J’aime le travail sur la forme du livre en général, qui se fait toujours en aller-retour avec l’auteur, car c’est un plaisir partagé. La plupart du temps, je choisis tout autant un auteur qu’un texte, et j’ai pris le parti de travailler avec des auteurs que j’apprécie, avec qui j’ai envie de passer du temps. Les auteurs sont souvent hypersensibles, mettent leurs tripes dans leur travail, et ont du mal à accepter un refus. Dire non à un auteur que j’apprécie et que j’ai déjà publié m’est particulièrement désagréable, mais c’est parfois nécessaire pour me permettre d’avancer et de tenir ma ligne éditoriale. Il m’arrive également de me décider à publier un texte que j’avais depuis longtemps dans mes tiroirs, comme ce fut le cas, par exemple, du livre de Philippe Lutz, Iles grecques mon amour, qui est devenu l’un de mes best-sellers.

Il y a une unité saisissante dans vos publications, qui démontre une très belle réflexion sur l’image et la cohérence de la ligne éditoriale de Médiapop.
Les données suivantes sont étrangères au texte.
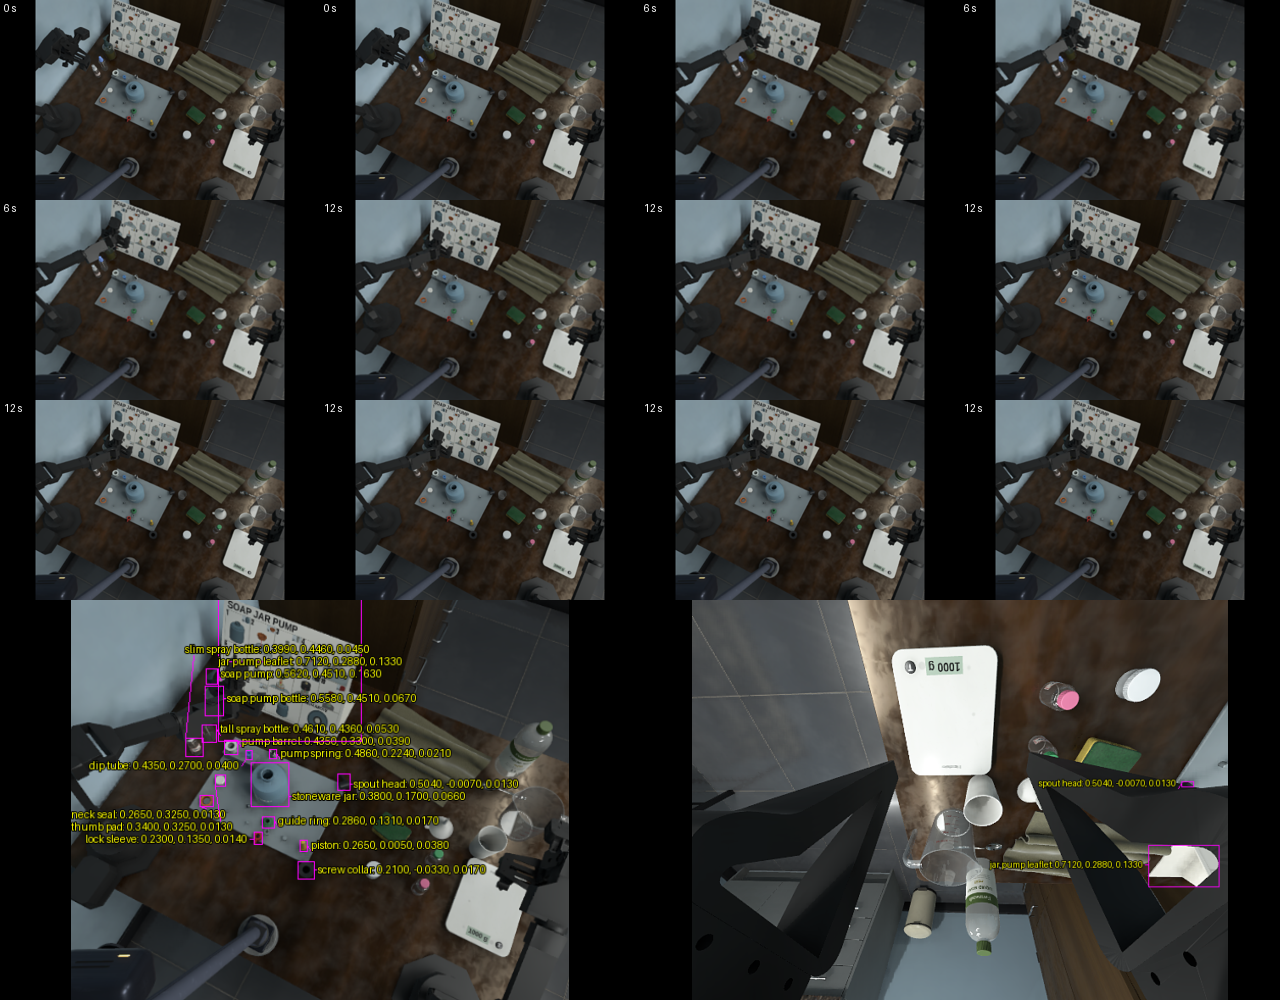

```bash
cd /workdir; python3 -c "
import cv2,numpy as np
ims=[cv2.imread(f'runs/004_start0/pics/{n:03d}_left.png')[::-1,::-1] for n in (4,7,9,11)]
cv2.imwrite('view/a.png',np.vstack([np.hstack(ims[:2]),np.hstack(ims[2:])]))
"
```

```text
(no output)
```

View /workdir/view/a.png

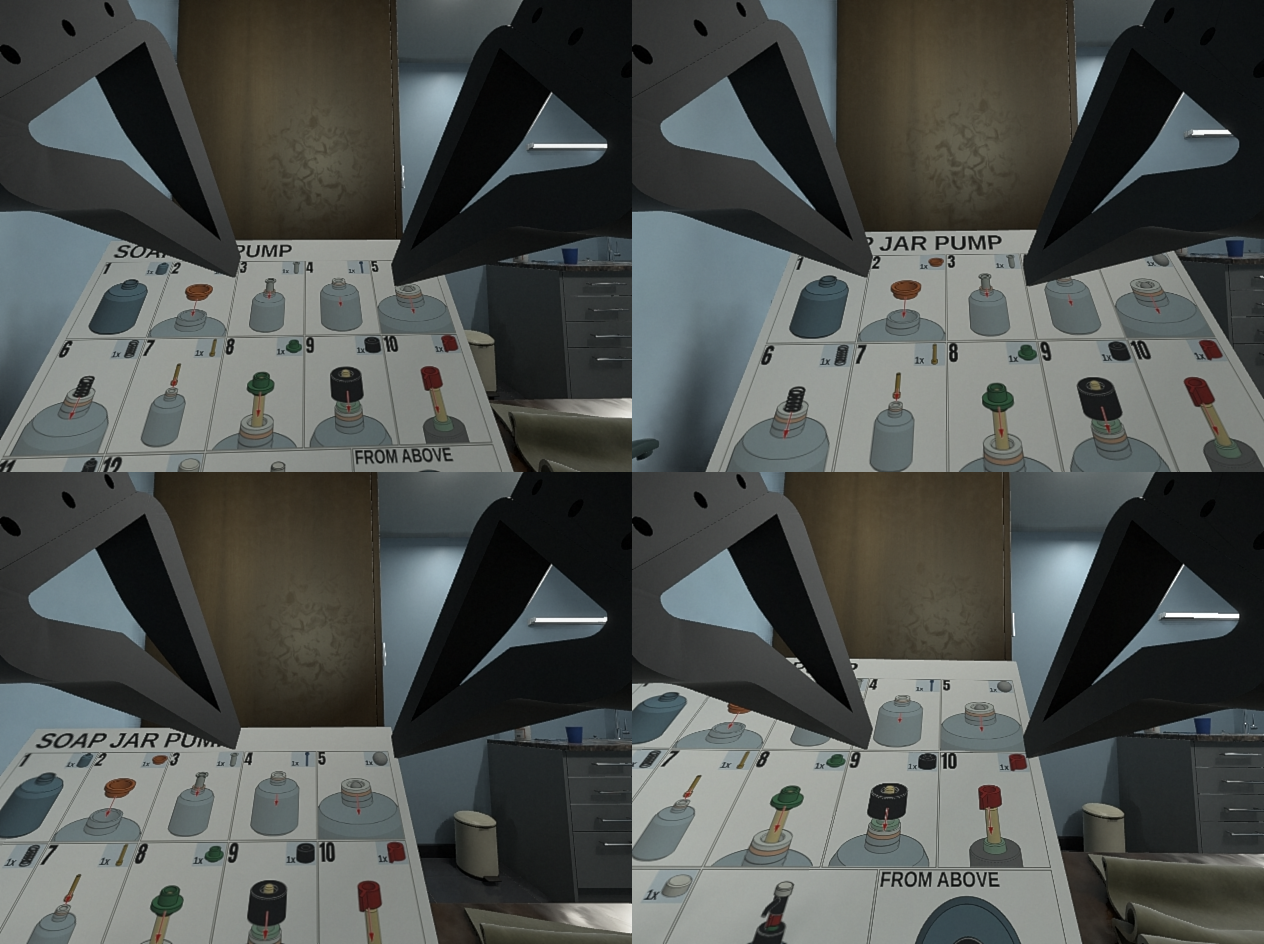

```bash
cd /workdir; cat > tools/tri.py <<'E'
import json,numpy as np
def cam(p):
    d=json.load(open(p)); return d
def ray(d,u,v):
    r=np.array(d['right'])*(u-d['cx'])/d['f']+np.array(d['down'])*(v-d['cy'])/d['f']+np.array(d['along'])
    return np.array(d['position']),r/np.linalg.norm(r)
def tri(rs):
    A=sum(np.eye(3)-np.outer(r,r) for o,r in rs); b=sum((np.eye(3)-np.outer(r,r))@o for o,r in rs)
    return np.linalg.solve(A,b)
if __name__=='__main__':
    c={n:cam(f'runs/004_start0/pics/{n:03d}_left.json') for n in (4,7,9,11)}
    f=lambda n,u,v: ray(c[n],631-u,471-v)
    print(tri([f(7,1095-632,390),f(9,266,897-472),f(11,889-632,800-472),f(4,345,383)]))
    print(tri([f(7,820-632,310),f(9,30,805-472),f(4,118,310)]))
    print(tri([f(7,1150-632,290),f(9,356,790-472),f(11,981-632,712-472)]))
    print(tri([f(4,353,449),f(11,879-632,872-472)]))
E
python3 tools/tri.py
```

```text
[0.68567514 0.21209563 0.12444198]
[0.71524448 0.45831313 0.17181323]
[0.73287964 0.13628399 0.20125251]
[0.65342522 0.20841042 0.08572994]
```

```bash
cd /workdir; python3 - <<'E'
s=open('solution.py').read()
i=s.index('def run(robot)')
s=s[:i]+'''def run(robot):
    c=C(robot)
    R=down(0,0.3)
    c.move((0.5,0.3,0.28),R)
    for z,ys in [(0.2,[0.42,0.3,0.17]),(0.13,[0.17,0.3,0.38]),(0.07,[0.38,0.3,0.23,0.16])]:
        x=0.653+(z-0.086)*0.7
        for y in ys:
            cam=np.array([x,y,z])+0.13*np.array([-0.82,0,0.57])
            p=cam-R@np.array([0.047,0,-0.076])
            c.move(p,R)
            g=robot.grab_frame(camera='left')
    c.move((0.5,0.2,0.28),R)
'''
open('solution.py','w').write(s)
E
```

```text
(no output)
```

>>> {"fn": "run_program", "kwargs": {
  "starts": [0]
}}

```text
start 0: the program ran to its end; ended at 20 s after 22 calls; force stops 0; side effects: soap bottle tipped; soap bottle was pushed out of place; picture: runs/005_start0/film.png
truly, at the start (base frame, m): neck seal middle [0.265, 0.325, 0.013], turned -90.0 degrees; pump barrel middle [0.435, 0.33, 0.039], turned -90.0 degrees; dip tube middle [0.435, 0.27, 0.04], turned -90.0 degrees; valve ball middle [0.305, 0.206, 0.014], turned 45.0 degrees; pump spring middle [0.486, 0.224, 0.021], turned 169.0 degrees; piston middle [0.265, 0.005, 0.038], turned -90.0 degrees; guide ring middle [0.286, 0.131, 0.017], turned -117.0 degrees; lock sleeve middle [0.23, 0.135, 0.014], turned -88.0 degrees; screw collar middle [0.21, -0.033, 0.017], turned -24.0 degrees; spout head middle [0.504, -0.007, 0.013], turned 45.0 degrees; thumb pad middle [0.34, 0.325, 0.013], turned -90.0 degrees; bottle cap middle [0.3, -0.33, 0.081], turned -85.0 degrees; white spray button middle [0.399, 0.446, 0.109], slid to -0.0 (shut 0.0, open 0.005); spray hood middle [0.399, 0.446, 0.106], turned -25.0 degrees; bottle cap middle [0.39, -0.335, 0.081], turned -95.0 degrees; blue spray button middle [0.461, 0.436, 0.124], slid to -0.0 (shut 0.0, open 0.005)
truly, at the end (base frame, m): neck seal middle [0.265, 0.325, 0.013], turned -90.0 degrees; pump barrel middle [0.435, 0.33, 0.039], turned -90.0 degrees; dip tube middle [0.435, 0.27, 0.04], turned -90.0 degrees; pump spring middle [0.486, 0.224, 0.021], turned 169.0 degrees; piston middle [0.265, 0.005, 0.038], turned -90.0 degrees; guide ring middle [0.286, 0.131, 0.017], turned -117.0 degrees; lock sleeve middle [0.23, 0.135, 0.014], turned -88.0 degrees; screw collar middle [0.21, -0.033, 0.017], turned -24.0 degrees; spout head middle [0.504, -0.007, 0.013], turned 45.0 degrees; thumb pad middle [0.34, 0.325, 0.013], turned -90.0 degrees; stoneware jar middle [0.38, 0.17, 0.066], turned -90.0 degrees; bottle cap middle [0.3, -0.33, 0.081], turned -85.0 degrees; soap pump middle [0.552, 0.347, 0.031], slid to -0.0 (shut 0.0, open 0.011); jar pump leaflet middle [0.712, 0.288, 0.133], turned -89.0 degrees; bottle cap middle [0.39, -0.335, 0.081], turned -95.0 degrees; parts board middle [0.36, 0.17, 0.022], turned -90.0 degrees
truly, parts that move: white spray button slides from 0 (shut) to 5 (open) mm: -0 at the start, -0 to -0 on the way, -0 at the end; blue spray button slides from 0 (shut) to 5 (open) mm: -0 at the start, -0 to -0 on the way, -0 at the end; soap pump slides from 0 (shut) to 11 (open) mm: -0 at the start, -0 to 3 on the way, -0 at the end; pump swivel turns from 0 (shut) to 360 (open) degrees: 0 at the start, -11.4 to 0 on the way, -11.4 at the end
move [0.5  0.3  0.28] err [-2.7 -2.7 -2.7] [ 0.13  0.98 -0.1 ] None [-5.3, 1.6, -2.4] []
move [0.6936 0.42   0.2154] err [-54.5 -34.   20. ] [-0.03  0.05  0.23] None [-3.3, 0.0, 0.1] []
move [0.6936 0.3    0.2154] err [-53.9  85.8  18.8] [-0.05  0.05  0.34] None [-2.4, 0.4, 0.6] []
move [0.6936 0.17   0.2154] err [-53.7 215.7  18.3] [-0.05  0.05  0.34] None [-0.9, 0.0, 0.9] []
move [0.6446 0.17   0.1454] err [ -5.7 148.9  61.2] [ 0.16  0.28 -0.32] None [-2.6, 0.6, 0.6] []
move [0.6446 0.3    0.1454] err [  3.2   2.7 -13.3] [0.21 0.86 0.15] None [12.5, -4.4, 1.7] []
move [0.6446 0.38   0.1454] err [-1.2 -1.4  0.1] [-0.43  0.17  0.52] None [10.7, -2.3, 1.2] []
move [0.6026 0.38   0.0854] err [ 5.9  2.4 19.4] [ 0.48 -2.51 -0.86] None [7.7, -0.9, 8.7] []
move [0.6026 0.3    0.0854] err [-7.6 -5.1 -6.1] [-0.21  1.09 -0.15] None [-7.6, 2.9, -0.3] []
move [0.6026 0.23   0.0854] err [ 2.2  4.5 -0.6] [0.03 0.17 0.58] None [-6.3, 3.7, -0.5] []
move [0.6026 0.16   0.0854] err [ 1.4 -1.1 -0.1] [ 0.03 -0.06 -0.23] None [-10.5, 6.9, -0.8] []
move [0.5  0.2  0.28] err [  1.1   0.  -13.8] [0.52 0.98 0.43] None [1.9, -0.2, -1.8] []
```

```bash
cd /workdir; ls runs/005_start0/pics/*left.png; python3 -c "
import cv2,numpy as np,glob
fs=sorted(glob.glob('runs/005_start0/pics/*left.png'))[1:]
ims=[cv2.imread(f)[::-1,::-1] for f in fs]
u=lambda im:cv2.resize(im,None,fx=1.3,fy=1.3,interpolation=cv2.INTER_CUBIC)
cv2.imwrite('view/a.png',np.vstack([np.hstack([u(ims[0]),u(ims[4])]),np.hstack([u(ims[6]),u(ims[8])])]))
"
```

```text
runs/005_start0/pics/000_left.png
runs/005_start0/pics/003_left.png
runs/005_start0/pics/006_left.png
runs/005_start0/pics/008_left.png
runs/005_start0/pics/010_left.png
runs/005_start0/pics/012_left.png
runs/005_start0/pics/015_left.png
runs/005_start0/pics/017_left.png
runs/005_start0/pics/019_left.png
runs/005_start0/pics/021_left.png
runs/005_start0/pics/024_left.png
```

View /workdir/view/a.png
Oui, mais j’aimerais renforcer cette unité. Aujourd’hui, les publications de Médiapop sont principalement organisées autour de deux collections, Sublime et Ailleurs, qui ont un même format (12x18cm). Il est compliqué d’enfermer des livres dans une collection plutôt que dans une autre. Si c’était à refaire, je ne ferais qu’une collection à ce format, et le moins possible de livres hors collection (mais il y a de très beaux projets qui nécessitent des formats plus grands, comme Un siècle de photographie en Alsace). J’aimerais être ouvert à toutes les propositions, mais principalement dans ce format, plus pratique, singulier, très identifiable.

Je crois que le secret est dans l’épure. Je regrette presque de ne pas pouvoir tout recommencer à zéro, mais en conservant l’expérience acquise : choix du papier, sens des fibres pour l’impression, livres petits et souples, grammage particulier, sont autant de points d’attention qui sont fondamentaux et sur lesquels j’ai appris à être vigilant. Je compare beaucoup mon travail à celui d’autres éditeurs pour m’en inspirer. Un objet aussi simple qu’un livre est un jeu de paramètres d’une complexité considérable.

Depuis peu, Médiapop bénéficie d’une distribution nationale aux Belles Lettres. Qu’est-ce que ça a changé ?

C’est un vrai plus. Aujourd’hui, je peux suivre les ventes au quotidien, et tous les outils et indicateurs importants sont à ma disposition pour me développer. Les livres Médiapop sont désormais facilement accessibles partout, et potentiellement présents dans toutes les librairies françaises.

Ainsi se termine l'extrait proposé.